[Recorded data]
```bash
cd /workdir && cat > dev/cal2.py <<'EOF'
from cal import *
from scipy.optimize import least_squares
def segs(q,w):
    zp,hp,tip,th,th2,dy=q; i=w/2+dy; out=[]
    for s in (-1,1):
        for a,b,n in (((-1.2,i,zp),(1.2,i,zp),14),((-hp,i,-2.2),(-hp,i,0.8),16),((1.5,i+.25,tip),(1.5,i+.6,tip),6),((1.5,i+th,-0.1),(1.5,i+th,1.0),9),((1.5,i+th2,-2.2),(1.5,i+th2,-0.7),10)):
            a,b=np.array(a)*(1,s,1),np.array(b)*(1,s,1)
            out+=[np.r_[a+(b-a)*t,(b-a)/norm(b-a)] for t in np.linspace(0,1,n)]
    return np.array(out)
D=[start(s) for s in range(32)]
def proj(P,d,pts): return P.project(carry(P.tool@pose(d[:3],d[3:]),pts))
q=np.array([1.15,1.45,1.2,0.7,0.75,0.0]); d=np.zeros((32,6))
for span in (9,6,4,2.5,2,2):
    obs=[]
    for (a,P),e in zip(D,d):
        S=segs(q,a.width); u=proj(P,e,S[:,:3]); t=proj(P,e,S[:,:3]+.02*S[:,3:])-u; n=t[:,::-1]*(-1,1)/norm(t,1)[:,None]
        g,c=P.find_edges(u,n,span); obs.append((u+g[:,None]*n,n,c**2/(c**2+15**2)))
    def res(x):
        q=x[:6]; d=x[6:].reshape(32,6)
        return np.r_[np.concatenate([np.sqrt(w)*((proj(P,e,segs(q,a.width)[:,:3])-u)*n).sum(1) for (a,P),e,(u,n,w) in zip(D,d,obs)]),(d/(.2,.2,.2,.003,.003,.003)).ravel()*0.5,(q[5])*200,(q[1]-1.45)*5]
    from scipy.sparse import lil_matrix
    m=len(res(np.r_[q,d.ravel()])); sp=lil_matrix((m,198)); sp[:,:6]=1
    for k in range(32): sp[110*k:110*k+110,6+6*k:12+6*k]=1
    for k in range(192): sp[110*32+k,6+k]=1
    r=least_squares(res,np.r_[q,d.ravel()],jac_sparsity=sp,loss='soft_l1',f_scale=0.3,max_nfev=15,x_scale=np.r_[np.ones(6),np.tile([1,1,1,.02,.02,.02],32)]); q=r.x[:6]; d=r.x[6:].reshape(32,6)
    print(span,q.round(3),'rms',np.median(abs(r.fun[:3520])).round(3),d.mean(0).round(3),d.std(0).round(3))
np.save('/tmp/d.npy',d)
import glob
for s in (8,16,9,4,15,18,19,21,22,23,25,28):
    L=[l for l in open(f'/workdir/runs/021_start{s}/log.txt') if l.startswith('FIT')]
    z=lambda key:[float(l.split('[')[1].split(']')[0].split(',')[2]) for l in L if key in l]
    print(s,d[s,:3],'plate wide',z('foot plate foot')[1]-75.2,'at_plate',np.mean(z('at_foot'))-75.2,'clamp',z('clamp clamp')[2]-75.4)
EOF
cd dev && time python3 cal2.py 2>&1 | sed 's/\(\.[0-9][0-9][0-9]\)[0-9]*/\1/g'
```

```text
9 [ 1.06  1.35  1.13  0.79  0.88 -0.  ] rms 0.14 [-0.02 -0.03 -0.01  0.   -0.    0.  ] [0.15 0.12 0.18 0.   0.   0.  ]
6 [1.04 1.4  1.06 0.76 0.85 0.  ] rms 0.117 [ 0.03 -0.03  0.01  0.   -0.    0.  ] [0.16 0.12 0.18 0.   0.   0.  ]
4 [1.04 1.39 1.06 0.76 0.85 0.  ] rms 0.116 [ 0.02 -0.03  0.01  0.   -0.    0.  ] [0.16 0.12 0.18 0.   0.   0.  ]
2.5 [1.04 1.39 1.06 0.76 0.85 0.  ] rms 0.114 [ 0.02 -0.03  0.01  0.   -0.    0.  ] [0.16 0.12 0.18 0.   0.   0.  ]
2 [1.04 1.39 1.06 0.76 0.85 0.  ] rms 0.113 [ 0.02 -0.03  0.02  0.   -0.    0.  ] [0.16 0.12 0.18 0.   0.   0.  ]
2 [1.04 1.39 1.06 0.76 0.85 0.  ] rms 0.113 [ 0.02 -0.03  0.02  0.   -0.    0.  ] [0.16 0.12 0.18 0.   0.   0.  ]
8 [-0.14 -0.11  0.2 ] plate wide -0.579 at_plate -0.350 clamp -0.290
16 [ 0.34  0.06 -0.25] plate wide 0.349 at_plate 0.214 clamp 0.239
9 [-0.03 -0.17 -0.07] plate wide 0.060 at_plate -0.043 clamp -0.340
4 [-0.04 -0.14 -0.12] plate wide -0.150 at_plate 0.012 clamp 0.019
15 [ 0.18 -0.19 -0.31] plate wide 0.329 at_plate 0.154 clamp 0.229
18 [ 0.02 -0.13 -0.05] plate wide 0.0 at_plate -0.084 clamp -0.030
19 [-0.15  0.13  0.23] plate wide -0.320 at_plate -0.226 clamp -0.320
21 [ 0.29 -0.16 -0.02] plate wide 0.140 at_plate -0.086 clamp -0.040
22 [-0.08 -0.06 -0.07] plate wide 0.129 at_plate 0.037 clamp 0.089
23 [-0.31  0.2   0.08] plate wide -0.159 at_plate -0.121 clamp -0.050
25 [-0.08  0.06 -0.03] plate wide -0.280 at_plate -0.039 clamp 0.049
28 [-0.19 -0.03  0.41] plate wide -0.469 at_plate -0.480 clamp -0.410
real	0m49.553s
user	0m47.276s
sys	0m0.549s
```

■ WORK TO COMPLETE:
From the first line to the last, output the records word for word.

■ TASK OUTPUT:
```bash
cd /workdir && cat > dev/cal2.py <<'EOF'
from cal import *
from scipy.optimize import least_squares
def segs(q,w):
    zp,hp,tip,th,th2,dy=q; i=w/2+dy; out=[]
    for s in (-1,1):
        for a,b,n in (((-1.2,i,zp),(1.2,i,zp),14),((-hp,i,-2.2),(-hp,i,0.8),16),((1.5,i+.25,tip),(1.5,i+.6,tip),6),((1.5,i+th,-0.1),(1.5,i+th,1.0),9),((1.5,i+th2,-2.2),(1.5,i+th2,-0.7),10)):
            a,b=np.array(a)*(1,s,1),np.array(b)*(1,s,1)
            out+=[np.r_[a+(b-a)*t,(b-a)/norm(b-a)] for t in np.linspace(0,1,n)]
    return np.array(out)
D=[start(s) for s in range(32)]
def proj(P,d,pts): return P.project(carry(P.tool@pose(d[:3],d[3:]),pts))
q=np.array([1.15,1.45,1.2,0.7,0.75,0.0]); d=np.zeros((32,6))
for span in (9,6,4,2.5,2,2):
    obs=[]
    for (a,P),e in zip(D,d):
        S=segs(q,a.width); u=proj(P,e,S[:,:3]); t=proj(P,e,S[:,:3]+.02*S[:,3:])-u; n=t[:,::-1]*(-1,1)/norm(t,1)[:,None]
        g,c=P.find_edges(u,n,span); obs.append((u+g[:,None]*n,n,c**2/(c**2+15**2)))
    def res(x):
        q=x[:6]; d=x[6:].reshape(32,6)
        return np.r_[np.concatenate([np.sqrt(w)*((proj(P,e,segs(q,a.width)[:,:3])-u)*n).sum(1) for (a,P),e,(u,n,w) in zip(D,d,obs)]),(d/(.2,.2,.2,.003,.003,.003)).ravel()*0.5,(q[5])*200,(q[1]-1.45)*5]
    from scipy.sparse import lil_matrix
    m=len(res(np.r_[q,d.ravel()])); sp=lil_matrix((m,198)); sp[:,:6]=1
    for k in range(32): sp[110*k:110*k+110,6+6*k:12+6*k]=1
    for k in range(192): sp[110*32+k,6+k]=1
    r=least_squares(res,np.r_[q,d.ravel()],jac_sparsity=sp,loss='soft_l1',f_scale=0.3,max_nfev=15,x_scale=np.r_[np.ones(6),np.tile([1,1,1,.02,.02,.02],32)]); q=r.x[:6]; d=r.x[6:].reshape(32,6)
    print(span,q.round(3),'rms',np.median(abs(r.fun[:3520])).round(3),d.mean(0).round(3),d.std(0).round(3))
np.save('/tmp/d.npy',d)
import glob
for s in (8,16,9,4,15,18,19,21,22,23,25,28):
    L=[l for l in open(f'/workdir/runs/021_start{s}/log.txt') if l.startswith('FIT')]
    z=lambda key:[float(l.split('[')[1].split(']')[0].split(',')[2]) for l in L if key in l]
    print(s,d[s,:3],'plate wide',z('foot plate foot')[1]-75.2,'at_plate',np.mean(z('at_foot'))-75.2,'clamp',z('clamp clamp')[2]-75.4)
EOF
cd dev && time python3 cal2.py 2>&1 | sed 's/\(\.[0-9][0-9][0-9]\)[0-9]*/\1/g'
```

```text
9 [ 1.06  1.35  1.13  0.79  0.88 -0.  ] rms 0.14 [-0.02 -0.03 -0.01  0.   -0.    0.  ] [0.15 0.12 0.18 0.   0.   0.  ]
6 [1.04 1.4  1.06 0.76 0.85 0.  ] rms 0.117 [ 0.03 -0.03  0.01  0.   -0.    0.  ] [0.16 0.12 0.18 0.   0.   0.  ]
4 [1.04 1.39 1.06 0.76 0.85 0.  ] rms 0.116 [ 0.02 -0.03  0.01  0.   -0.    0.  ] [0.16 0.12 0.18 0.   0.   0.  ]
2.5 [1.04 1.39 1.06 0.76 0.85 0.  ] rms 0.114 [ 0.02 -0.03  0.01  0.   -0.    0.  ] [0.16 0.12 0.18 0.   0.   0.  ]
2 [1.04 1.39 1.06 0.76 0.85 0.  ] rms 0.113 [ 0.02 -0.03  0.02  0.   -0.    0.  ] [0.16 0.12 0.18 0.   0.   0.  ]
2 [1.04 1.39 1.06 0.76 0.85 0.  ] rms 0.113 [ 0.02 -0.03  0.02  0.   -0.    0.  ] [0.16 0.12 0.18 0.   0.   0.  ]
8 [-0.14 -0.11  0.2 ] plate wide -0.579 at_plate -0.350 clamp -0.290
16 [ 0.34  0.06 -0.25] plate wide 0.349 at_plate 0.214 clamp 0.239
9 [-0.03 -0.17 -0.07] plate wide 0.060 at_plate -0.043 clamp -0.340
4 [-0.04 -0.14 -0.12] plate wide -0.150 at_plate 0.012 clamp 0.019
15 [ 0.18 -0.19 -0.31] plate wide 0.329 at_plate 0.154 clamp 0.229
18 [ 0.02 -0.13 -0.05] plate wide 0.0 at_plate -0.084 clamp -0.030
19 [-0.15  0.13  0.23] plate wide -0.320 at_plate -0.226 clamp -0.320
21 [ 0.29 -0.16 -0.02] plate wide 0.140 at_plate -0.086 clamp -0.040
22 [-0.08 -0.06 -0.07] plate wide 0.129 at_plate 0.037 clamp 0.089
23 [-0.31  0.2   0.08] plate wide -0.159 at_plate -0.121 clamp -0.050
25 [-0.08  0.06 -0.03] plate wide -0.280 at_plate -0.039 clamp 0.049
28 [-0.19 -0.03  0.41] plate wide -0.469 at_plate -0.480 clamp -0.410
real	0m49.553s
user	0m47.276s
sys	0m0.549s
```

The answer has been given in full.